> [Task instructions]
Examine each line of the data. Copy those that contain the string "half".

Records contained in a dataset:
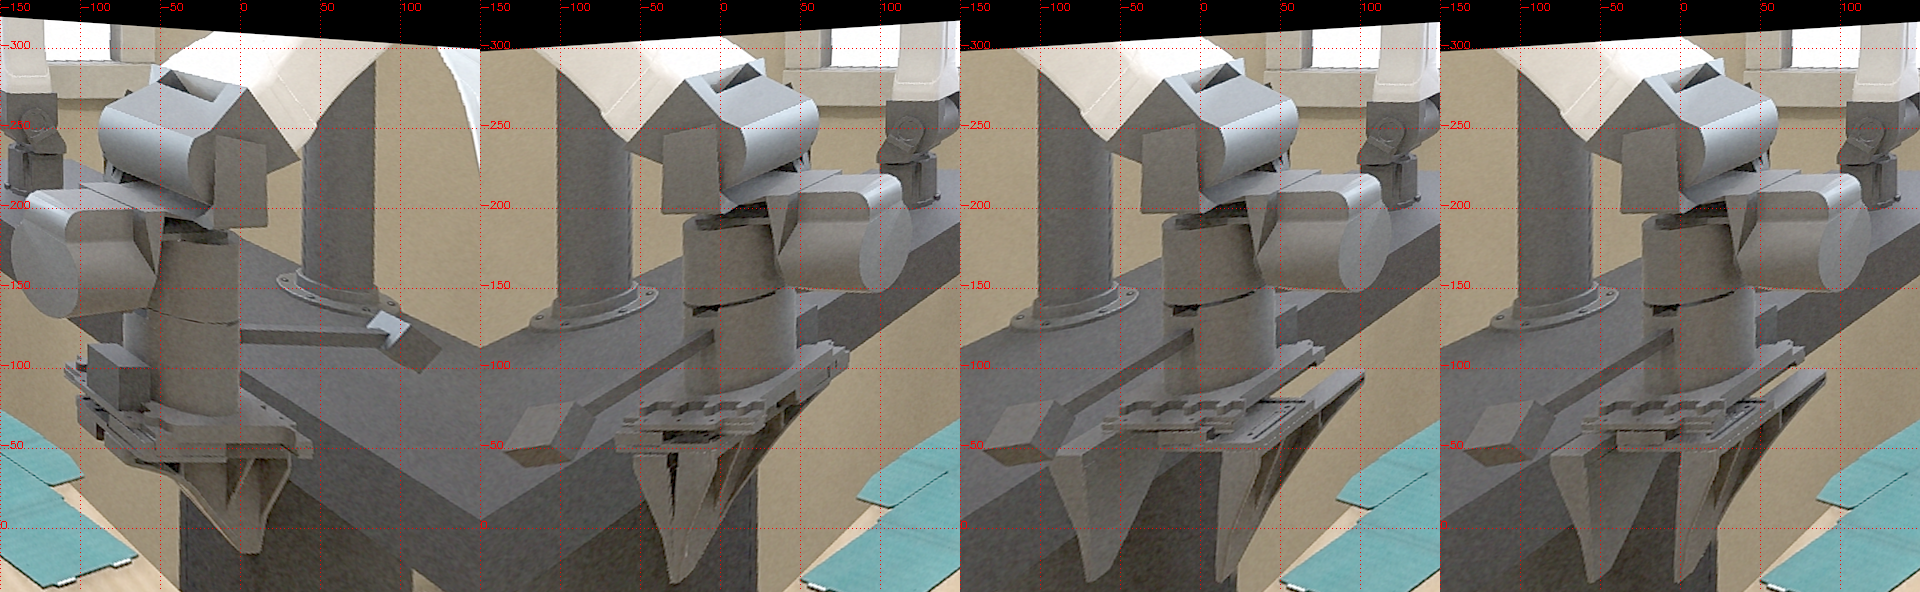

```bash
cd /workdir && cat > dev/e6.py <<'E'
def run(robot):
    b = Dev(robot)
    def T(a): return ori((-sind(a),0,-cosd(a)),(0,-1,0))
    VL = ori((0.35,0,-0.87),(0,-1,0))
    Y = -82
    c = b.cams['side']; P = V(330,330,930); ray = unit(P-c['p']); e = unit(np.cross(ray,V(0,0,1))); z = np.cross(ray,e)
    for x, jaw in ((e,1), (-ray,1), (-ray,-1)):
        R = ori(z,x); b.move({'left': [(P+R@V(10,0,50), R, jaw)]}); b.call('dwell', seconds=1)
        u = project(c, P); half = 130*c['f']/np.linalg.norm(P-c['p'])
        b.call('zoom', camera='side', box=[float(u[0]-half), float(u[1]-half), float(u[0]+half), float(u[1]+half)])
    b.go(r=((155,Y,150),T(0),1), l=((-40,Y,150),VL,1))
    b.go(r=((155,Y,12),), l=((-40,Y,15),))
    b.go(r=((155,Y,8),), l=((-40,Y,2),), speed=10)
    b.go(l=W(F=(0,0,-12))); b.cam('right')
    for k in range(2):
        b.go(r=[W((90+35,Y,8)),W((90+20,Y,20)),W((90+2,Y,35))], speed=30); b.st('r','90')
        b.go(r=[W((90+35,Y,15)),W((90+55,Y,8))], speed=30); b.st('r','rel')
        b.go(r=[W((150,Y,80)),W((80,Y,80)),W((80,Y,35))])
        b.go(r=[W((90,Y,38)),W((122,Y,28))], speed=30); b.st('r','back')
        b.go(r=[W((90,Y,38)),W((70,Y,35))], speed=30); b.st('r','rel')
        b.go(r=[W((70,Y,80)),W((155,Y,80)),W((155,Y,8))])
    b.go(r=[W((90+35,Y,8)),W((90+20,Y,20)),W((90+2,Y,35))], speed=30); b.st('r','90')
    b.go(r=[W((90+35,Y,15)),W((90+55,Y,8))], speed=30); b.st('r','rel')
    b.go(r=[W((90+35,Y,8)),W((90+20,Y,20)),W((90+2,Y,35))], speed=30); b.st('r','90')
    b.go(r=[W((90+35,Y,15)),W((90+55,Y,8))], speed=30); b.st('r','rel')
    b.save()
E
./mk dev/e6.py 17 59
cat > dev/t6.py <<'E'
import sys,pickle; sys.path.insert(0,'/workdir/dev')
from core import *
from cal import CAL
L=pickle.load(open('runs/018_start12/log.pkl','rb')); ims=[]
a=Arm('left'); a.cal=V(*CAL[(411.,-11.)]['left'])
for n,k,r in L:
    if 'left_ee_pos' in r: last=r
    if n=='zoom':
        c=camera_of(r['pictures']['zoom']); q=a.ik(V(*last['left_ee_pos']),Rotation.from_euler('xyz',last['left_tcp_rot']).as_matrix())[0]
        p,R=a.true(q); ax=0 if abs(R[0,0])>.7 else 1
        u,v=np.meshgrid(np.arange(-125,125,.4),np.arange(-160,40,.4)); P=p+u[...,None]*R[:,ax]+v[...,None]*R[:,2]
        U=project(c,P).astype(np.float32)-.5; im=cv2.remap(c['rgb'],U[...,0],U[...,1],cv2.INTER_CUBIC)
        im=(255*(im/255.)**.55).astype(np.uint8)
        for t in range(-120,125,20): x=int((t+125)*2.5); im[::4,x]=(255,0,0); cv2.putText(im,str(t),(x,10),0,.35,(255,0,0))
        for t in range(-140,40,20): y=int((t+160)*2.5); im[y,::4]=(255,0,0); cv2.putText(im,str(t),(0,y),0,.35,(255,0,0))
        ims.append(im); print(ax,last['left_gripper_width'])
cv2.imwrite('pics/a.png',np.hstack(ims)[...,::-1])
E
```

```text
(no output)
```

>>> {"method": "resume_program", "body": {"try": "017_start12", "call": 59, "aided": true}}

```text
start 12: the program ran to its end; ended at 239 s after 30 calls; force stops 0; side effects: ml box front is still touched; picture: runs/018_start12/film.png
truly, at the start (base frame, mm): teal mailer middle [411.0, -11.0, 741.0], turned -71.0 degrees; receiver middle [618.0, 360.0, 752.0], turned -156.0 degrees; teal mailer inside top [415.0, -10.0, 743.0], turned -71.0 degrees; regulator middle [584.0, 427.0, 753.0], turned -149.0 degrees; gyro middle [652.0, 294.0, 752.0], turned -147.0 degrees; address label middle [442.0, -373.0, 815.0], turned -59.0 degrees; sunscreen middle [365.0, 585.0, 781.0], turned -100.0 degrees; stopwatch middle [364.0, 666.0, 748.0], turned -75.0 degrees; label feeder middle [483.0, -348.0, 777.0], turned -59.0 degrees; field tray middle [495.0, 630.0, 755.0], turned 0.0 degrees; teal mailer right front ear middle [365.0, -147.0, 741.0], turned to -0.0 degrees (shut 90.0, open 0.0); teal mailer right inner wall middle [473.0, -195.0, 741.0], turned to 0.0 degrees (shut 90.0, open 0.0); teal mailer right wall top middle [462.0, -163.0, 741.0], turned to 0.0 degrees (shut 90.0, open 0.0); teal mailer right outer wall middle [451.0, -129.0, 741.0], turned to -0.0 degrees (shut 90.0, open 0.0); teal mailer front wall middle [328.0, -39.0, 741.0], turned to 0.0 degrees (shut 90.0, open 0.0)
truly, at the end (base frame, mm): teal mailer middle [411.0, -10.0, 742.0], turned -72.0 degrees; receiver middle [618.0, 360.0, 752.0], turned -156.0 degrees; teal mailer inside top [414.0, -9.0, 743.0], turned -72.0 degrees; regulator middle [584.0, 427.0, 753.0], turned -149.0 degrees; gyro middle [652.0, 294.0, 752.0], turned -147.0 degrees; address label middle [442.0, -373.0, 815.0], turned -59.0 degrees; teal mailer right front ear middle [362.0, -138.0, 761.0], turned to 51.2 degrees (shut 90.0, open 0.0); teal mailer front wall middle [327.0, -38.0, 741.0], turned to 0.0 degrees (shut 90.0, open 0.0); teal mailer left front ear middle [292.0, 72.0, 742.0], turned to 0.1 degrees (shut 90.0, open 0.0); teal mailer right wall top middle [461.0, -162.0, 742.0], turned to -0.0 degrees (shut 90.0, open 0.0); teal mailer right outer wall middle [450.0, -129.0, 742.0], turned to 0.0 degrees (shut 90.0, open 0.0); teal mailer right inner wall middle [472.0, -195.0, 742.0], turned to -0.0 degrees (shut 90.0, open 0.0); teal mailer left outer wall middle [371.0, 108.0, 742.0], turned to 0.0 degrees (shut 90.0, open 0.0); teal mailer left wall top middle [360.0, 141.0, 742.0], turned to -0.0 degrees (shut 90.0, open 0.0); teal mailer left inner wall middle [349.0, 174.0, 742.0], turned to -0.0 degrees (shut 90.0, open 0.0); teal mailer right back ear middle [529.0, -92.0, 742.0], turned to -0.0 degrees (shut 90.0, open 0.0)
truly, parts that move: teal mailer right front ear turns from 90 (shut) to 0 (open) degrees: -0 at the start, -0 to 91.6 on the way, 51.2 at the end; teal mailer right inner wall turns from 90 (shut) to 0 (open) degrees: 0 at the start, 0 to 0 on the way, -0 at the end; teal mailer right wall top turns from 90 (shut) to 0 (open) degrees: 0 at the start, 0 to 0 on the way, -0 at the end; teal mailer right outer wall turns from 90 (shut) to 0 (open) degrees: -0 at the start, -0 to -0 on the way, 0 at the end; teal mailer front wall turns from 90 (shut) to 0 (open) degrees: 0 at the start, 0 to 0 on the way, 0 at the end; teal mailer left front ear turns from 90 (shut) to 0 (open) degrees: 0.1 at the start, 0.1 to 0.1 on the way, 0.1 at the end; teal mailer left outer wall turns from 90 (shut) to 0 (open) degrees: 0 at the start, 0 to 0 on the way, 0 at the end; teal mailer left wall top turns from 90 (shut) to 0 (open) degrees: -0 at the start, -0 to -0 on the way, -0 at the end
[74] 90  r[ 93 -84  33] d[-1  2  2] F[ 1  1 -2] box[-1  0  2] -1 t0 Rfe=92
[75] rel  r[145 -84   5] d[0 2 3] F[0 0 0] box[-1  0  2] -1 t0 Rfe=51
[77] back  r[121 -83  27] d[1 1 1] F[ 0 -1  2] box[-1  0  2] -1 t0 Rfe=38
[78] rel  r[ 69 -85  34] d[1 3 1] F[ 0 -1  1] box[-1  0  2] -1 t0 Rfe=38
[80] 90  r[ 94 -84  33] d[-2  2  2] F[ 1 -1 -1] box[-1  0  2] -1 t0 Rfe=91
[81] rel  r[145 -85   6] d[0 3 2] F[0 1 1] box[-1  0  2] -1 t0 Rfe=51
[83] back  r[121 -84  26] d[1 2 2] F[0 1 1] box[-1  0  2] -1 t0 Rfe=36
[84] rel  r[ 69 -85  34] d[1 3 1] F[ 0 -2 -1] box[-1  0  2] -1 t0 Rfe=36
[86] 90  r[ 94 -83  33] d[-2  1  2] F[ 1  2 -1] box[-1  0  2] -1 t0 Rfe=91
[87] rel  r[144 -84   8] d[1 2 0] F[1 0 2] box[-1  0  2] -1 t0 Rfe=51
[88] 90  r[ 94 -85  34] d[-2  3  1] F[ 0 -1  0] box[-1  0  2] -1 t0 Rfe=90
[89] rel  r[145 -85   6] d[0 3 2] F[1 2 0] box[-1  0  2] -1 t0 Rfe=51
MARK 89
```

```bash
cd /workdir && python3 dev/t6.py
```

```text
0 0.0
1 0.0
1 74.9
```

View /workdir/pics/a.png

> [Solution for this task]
        u = project(c, P); half = 130*c['f']/np.linalg.norm(P-c['p'])
        b.call('zoom', camera='side', box=[float(u[0]-half), float(u[1]-half), float(u[0]+half), float(u[1]+half)])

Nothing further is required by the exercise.